Фамулус говорил об изображении изящных человекоподобных существ с длинными ловкими конечностями, гибкими телами, и длинными волосами, как у мужчин, так и у женщин. Изображение барельефа на одной из стел дало представление о внешнем облике этих существ. Они, бесспорно, были красивы. А сам барельеф показывал их религиозную церемонию. Нагие, они несли сосуды к каменному алтарю посреди озера, над которым светила полная луна…

– Помню, – кивнула Вейл. – Я понимаю, к чему ты. И, пожалуй, соглашусь. Их странная религия, как мне кажется, и послужила гибелью их расы. Предки арквилейцев увидели в более высокоорганизованном существе, открывшемся им на заре их цивилизации, кого-то, вроде богини. Я читала о таких. Очень страшные и могущественные существа, похожие на вампиров, питающиеся жизненной силой человека. Но взамен они дают исполнение самых заветных желаний. Арквилейцы отдали ей самих себя, растворившись в мире своих снов и мечтаний. Похоже, что под её чары попали и мы.

– Но почему только мужчины отреагировали почти полным подчинением? – удивился Фамулус.

Вейл задумчиво скривила губы, склонив голову.

– Возможно, она сумела подцепить мужчин тем, что в их душе фигура, отвечающая за внутренние силы, бессознательное, за связь с этим глубинным источником психической энергии, имеет женскую сущность. Так называемая Анима.
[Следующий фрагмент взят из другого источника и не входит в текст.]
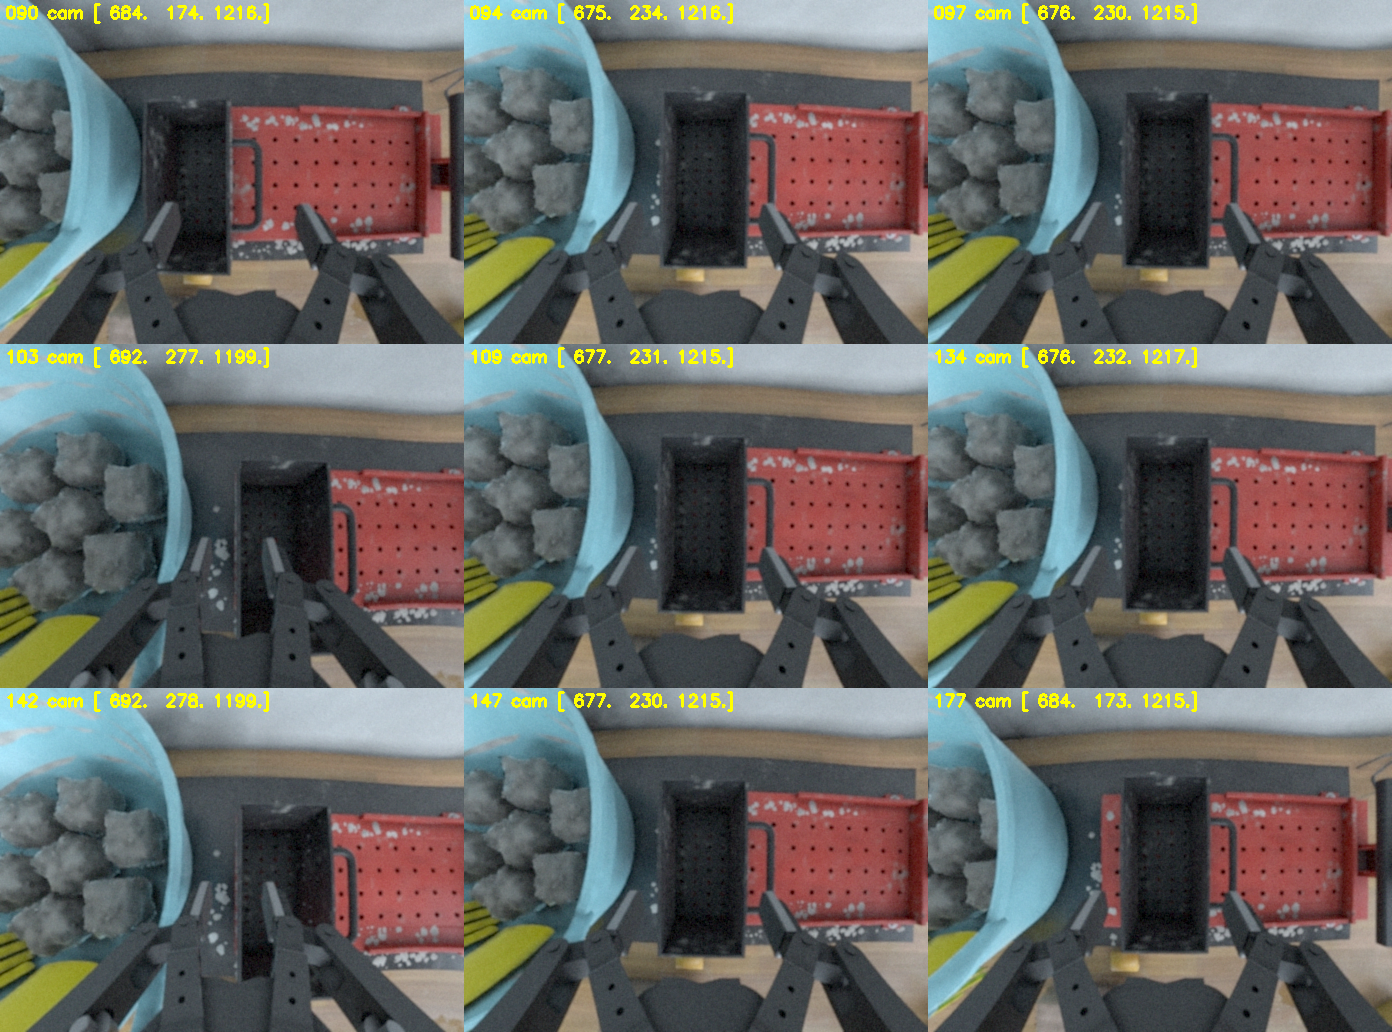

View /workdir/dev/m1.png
И у каждого она своя. Даже рыцари-монахи с их духовными практиками и строжайшей дисциплиной не всегда могут ей противостоять. А вот с женским Анимусом – так проводника к женскому бессознательному именовал один из древних мудрецов – ей слиться не удалось. Поэтому рыцари Девы Милосердной не подверглись такой мощной психической атаке. Хотя, она старалась. Я тоже слышала её голос. Она говорила, что вернёт мне мать, отца, моих маленьких братишек. Всех их, погибших при бомбардировке Иштвана 2 флотом Ересиарха, – Вейл замолчала, отгоняя непрошенные эмоции, – Но не достучалась. И она приняла решение уничтожить врагов, то есть нас, физически. Вашими руками. Чтобы мы не мешали ей вас медленно сжирать.